ГАЗ-66, преодолев последнее препятствие, остановился перед огромной, метров 6–7 высотой, красной стеной, на которой золотистыми буквами по полметра каждая было выведено:
ПАРТИЯ ТОРЖЕСТВЕННО ПРОВОЗГЛАШАЕТ: НЫНЕШНЕЕ ПОКОЛЕНИЕ СОВЕТСКИХ ЛЮДЕЙ БУДЕТ ЖИТЬ ПРИ КОММУНИЗМЕ!
И чуть ниже, в скобках:
Из Программы Коммунистической партии Советского Союза, принятой XXII съездом КПСС
Конвойный рявкнул:
– Десять секунд… К машине!
Мы, как серые воробушки, выпорхнув из кузова, построились у заднего борта.

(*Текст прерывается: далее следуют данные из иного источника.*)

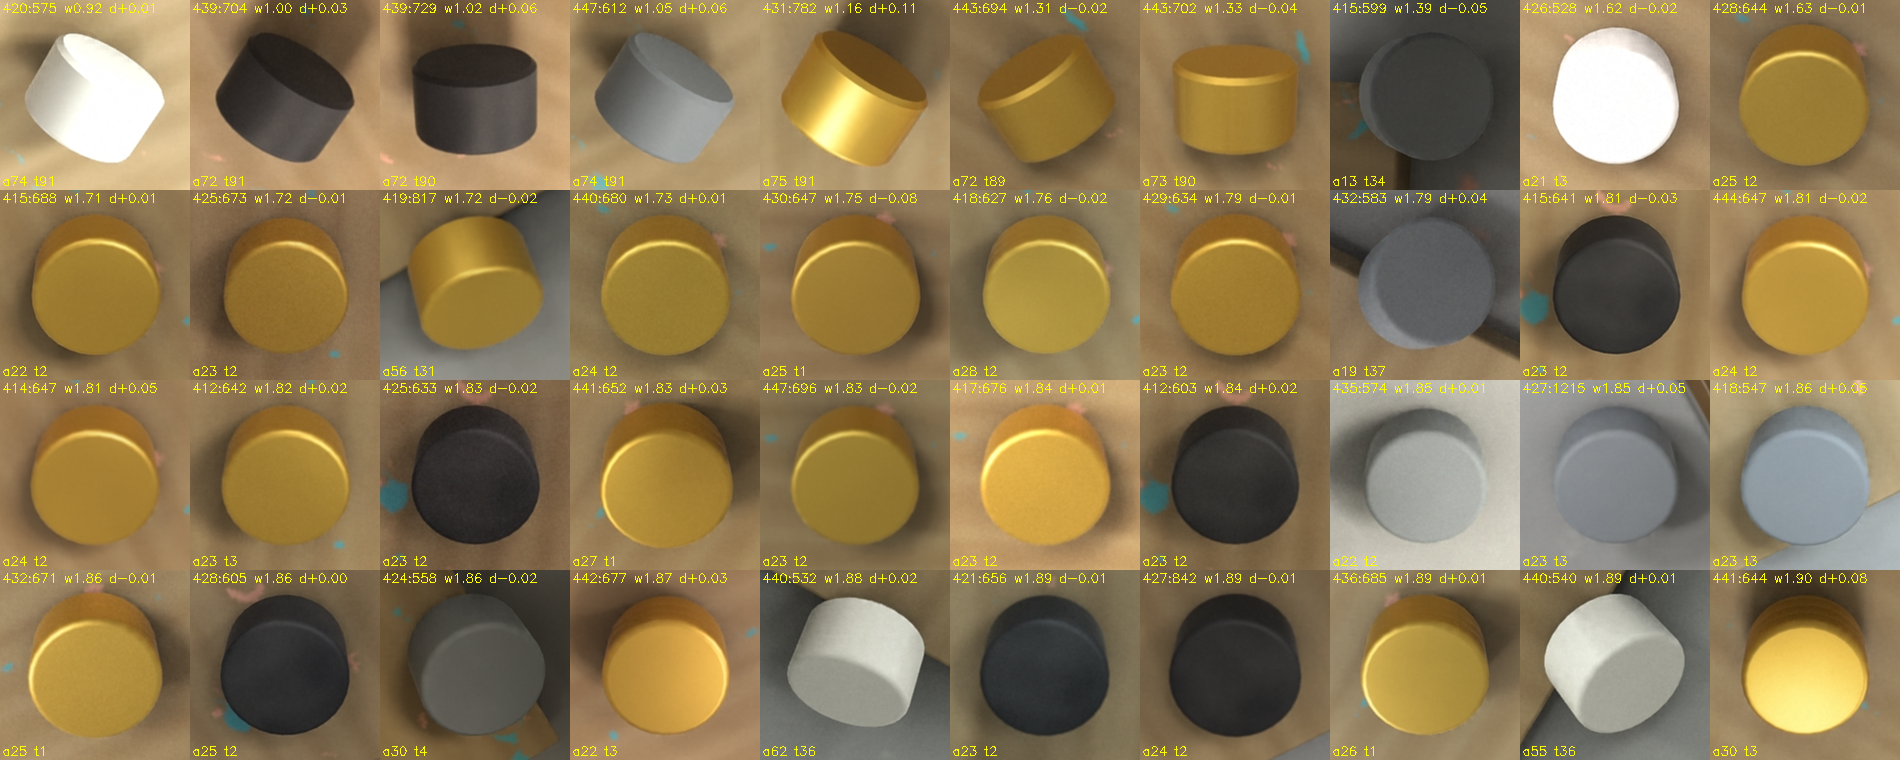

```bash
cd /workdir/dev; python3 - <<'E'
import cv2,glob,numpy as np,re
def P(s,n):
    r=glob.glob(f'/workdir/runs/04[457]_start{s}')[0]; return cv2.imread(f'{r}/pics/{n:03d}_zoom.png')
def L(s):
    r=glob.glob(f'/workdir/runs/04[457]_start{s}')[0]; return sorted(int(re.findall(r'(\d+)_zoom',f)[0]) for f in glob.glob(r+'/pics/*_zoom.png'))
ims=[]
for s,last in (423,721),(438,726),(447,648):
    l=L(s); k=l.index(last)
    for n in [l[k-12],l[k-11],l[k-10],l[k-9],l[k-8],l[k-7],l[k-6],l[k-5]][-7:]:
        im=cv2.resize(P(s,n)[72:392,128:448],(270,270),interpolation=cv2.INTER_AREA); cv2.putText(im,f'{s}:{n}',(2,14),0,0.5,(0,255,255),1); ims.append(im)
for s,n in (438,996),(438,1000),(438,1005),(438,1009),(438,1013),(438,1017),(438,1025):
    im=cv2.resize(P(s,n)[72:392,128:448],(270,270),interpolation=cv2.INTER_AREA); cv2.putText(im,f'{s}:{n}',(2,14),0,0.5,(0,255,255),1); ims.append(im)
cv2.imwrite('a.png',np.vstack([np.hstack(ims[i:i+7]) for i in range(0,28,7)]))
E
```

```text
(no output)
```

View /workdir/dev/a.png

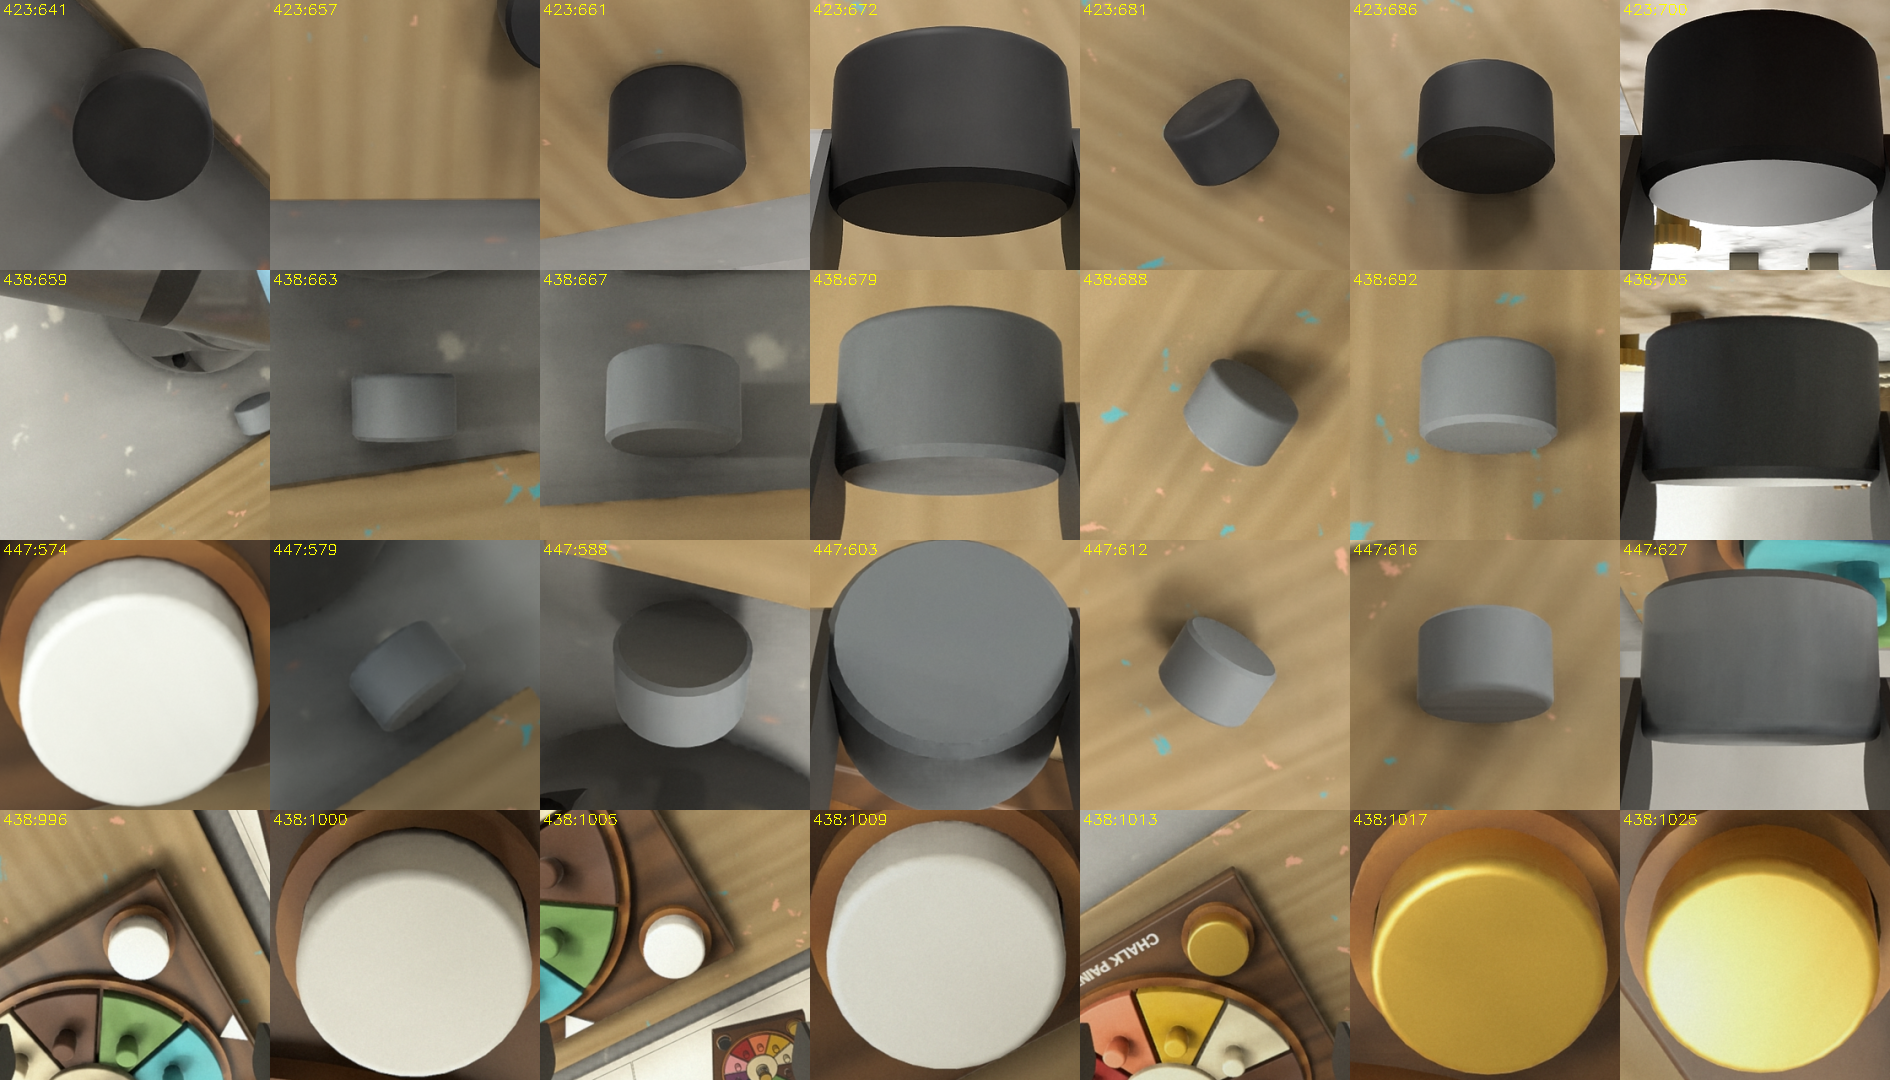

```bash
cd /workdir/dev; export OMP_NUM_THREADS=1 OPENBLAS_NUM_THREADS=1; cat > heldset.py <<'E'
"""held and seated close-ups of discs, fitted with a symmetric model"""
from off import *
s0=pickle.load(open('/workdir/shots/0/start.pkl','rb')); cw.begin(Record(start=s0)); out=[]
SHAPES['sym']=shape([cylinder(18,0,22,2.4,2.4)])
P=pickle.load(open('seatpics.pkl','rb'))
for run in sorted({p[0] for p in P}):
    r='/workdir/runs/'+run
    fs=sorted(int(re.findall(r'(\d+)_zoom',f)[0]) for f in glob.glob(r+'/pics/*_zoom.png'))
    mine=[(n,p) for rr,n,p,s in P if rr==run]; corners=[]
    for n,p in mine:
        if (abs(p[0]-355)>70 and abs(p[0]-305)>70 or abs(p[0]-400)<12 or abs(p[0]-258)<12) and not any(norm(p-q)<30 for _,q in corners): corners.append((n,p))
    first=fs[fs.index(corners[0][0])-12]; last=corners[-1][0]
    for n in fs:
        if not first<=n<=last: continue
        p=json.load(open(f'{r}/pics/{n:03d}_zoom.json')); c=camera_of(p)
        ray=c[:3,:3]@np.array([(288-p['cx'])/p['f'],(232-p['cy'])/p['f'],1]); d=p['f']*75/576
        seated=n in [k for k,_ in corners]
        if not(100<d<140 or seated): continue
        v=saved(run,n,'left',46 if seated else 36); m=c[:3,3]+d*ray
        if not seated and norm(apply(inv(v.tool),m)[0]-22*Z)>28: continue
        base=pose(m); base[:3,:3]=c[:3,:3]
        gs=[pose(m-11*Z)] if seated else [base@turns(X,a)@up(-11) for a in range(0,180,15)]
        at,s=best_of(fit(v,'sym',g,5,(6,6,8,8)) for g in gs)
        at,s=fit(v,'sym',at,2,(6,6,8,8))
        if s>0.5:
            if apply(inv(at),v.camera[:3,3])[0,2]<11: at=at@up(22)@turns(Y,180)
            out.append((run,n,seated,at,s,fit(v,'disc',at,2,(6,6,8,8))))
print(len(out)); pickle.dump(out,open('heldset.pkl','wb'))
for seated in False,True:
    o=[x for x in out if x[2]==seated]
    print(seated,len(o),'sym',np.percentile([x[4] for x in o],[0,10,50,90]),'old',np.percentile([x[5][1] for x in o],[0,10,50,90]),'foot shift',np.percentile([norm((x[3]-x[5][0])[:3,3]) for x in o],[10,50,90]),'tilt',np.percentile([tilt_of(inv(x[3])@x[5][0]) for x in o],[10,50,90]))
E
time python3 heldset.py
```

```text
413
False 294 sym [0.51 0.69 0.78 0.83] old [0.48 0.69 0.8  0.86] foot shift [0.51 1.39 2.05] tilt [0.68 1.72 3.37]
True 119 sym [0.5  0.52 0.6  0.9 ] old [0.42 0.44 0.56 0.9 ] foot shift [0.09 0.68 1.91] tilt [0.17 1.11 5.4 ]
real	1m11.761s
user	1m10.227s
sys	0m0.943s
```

Десять секунд – жить можно, нас-то только пятеро; прыгать из машины – это совсем не то, что карабкаться в нее через обледеневший борт, да и легкими мы стали за последние дни.
Появился мордастый ефрейтор с барскими манерами, в офицерских сапогах. Видать, из здешних, из свиты. Ефрейтор коротко объяснил что-то конвойному, а тот заорал:
– Руки за спину! За ефрейтором, в колонну по одному! Шагом марш!
Мы нестройно потопали по мощеной дорожке, расчищенной от снега, и, обогнув живописный ельник, без всякой команды все вдруг остановились, пораженные небывалой картиной.
На лесной поляне, окруженной молодыми елочками, в живописном беспорядке были разбросаны красивые строения. Никогда раньше и никогда потом, ни в фильмах, ни на выставках зарубежной архитектуры я не встречал такого удивительного сочетания красок, прелести природы и изящества архитектуры.
Не каждый, кто пишет книжки, достоин звания писателя. Я себя пока писателем не считаю: мне не дано описать очарования этого места, куда меня однажды занесла судьба.
Не только мы, но и наш конвоир, разинув рот, созерцал небывалое. Ефрейтор, привыкший, видимо, к такой реакции посторонней публики, прикрикнул на конвойного, приведя его в чувство. Тот ошалело поправил ремень автомата, покрыл нас матом, и мы вновь вразнобой застучали каблуками сапог по дорожке, мощенной серым гранитом, мимо замерзших водопадов и прудов, мимо китайских мостиков, выгнувших свои кошачьи спины над каналами, мимо мраморных беседок и уютных сказочных домиков.